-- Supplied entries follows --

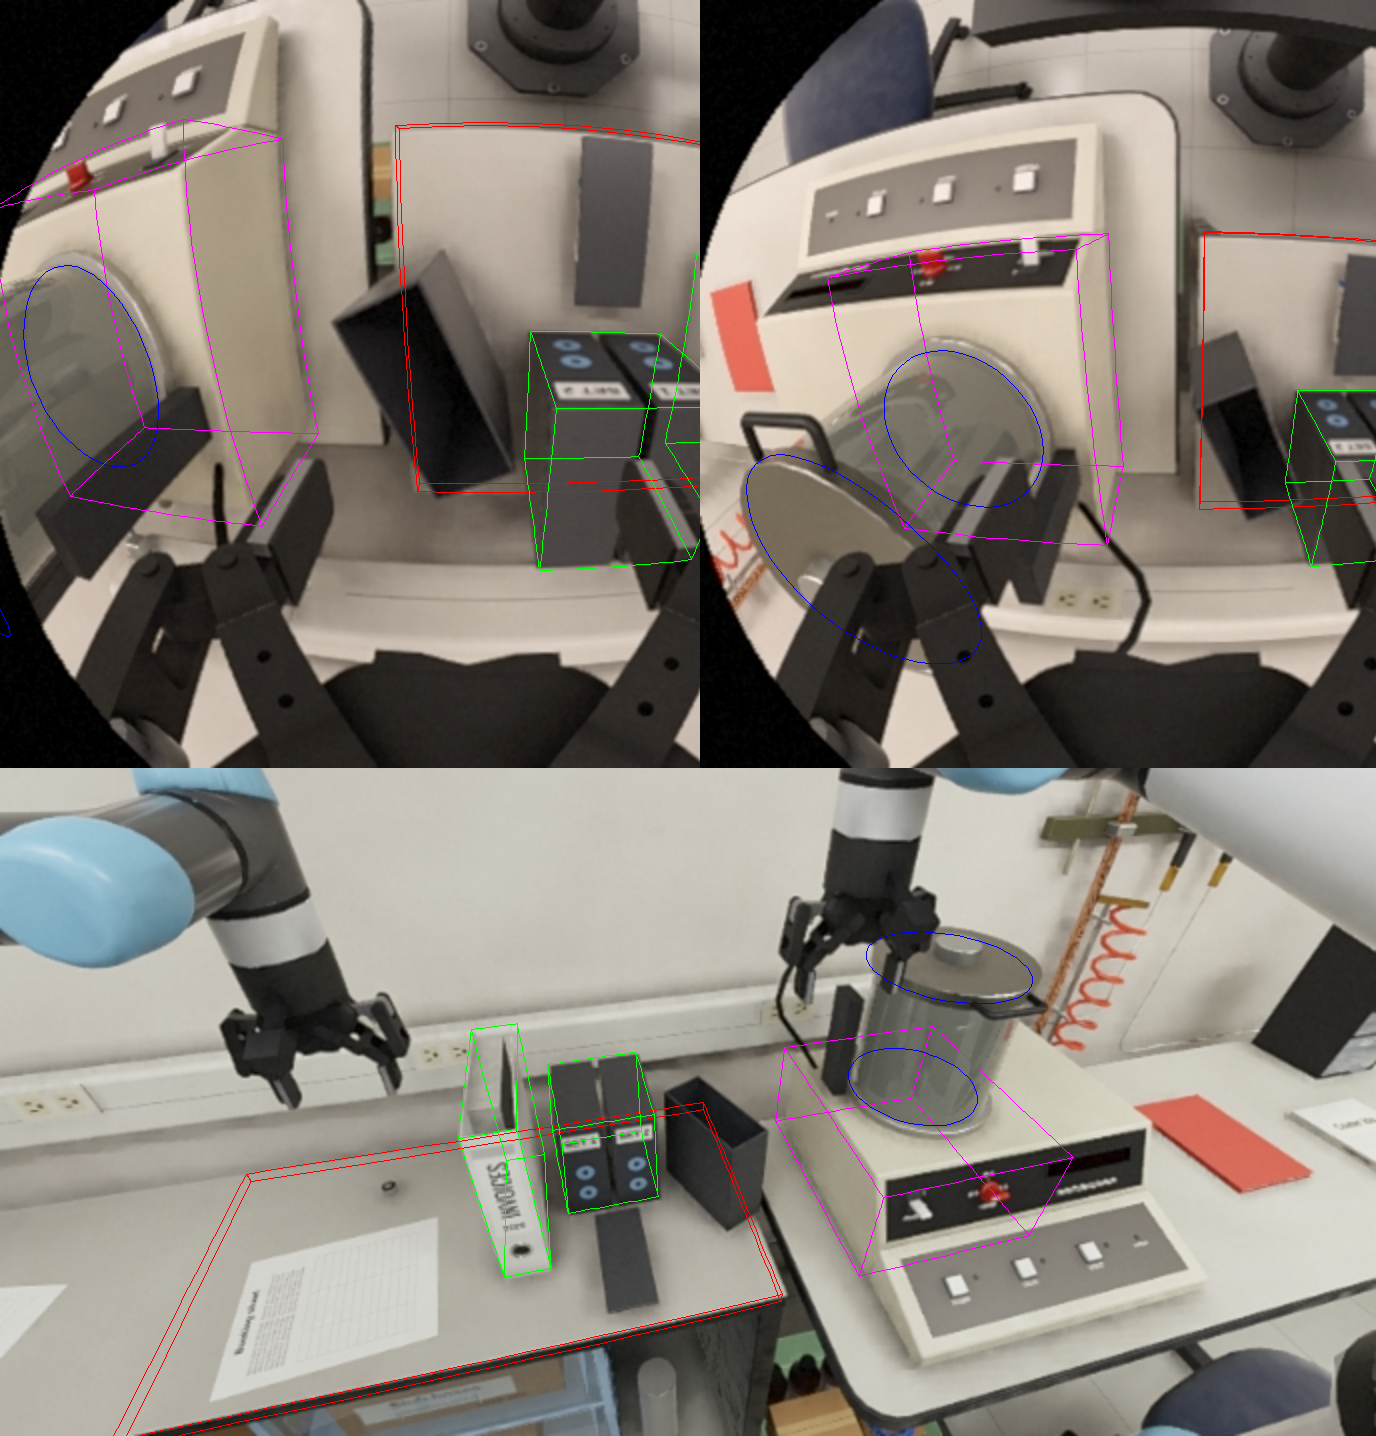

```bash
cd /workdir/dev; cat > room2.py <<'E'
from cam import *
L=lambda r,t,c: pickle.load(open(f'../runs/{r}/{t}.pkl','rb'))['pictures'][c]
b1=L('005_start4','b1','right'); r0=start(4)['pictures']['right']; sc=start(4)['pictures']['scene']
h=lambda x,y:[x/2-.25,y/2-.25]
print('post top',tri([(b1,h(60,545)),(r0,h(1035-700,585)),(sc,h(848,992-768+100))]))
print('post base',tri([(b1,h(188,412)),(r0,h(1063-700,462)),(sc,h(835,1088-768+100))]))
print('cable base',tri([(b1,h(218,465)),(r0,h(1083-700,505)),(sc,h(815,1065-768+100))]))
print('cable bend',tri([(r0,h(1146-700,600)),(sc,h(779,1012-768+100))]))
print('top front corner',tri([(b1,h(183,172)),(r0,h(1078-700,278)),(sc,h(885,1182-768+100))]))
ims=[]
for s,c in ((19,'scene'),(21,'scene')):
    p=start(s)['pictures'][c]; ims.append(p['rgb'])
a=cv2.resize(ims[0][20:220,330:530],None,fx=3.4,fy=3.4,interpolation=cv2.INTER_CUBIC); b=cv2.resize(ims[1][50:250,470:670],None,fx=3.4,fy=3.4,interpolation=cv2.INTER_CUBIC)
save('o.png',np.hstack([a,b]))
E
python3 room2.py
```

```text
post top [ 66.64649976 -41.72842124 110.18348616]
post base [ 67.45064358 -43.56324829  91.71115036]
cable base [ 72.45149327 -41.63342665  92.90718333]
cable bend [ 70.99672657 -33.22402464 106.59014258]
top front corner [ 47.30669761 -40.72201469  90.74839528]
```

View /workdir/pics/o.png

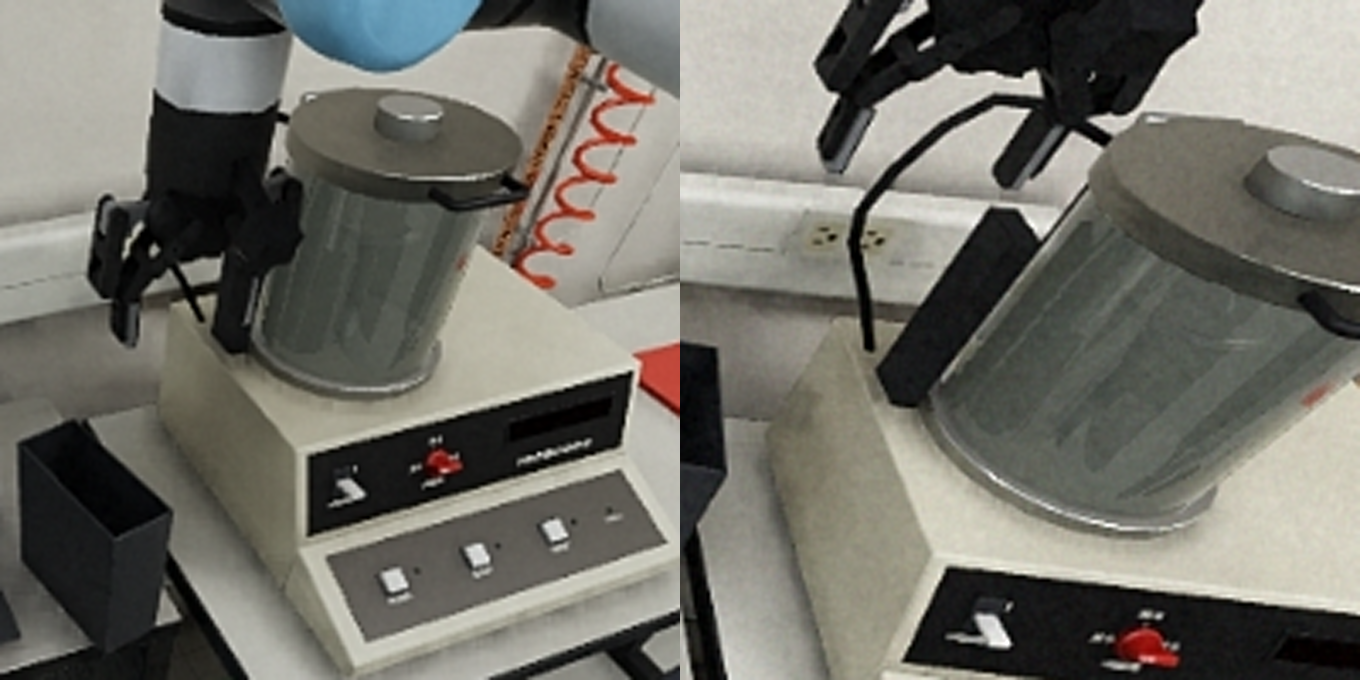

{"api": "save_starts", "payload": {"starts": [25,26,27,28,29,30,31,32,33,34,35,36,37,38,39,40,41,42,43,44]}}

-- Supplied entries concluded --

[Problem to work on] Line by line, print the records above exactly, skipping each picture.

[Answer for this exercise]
```bash
cd /workdir/dev; cat > room2.py <<'E'
from cam import *
L=lambda r,t,c: pickle.load(open(f'../runs/{r}/{t}.pkl','rb'))['pictures'][c]
b1=L('005_start4','b1','right'); r0=start(4)['pictures']['right']; sc=start(4)['pictures']['scene']
h=lambda x,y:[x/2-.25,y/2-.25]
print('post top',tri([(b1,h(60,545)),(r0,h(1035-700,585)),(sc,h(848,992-768+100))]))
print('post base',tri([(b1,h(188,412)),(r0,h(1063-700,462)),(sc,h(835,1088-768+100))]))
print('cable base',tri([(b1,h(218,465)),(r0,h(1083-700,505)),(sc,h(815,1065-768+100))]))
print('cable bend',tri([(r0,h(1146-700,600)),(sc,h(779,1012-768+100))]))
print('top front corner',tri([(b1,h(183,172)),(r0,h(1078-700,278)),(sc,h(885,1182-768+100))]))
ims=[]
for s,c in ((19,'scene'),(21,'scene')):
    p=start(s)['pictures'][c]; ims.append(p['rgb'])
a=cv2.resize(ims[0][20:220,330:530],None,fx=3.4,fy=3.4,interpolation=cv2.INTER_CUBIC); b=cv2.resize(ims[1][50:250,470:670],None,fx=3.4,fy=3.4,interpolation=cv2.INTER_CUBIC)
save('o.png',np.hstack([a,b]))
E
python3 room2.py
```

```text
post top [ 66.64649976 -41.72842124 110.18348616]
post base [ 67.45064358 -43.56324829  91.71115036]
cable base [ 72.45149327 -41.63342665  92.90718333]
cable bend [ 70.99672657 -33.22402464 106.59014258]
top front corner [ 47.30669761 -40.72201469  90.74839528]
```

View /workdir/pics/o.png


{"api": "save_starts", "payload": {"starts": [25,26,27,28,29,30,31,32,33,34,35,36,37,38,39,40,41,42,43,44]}}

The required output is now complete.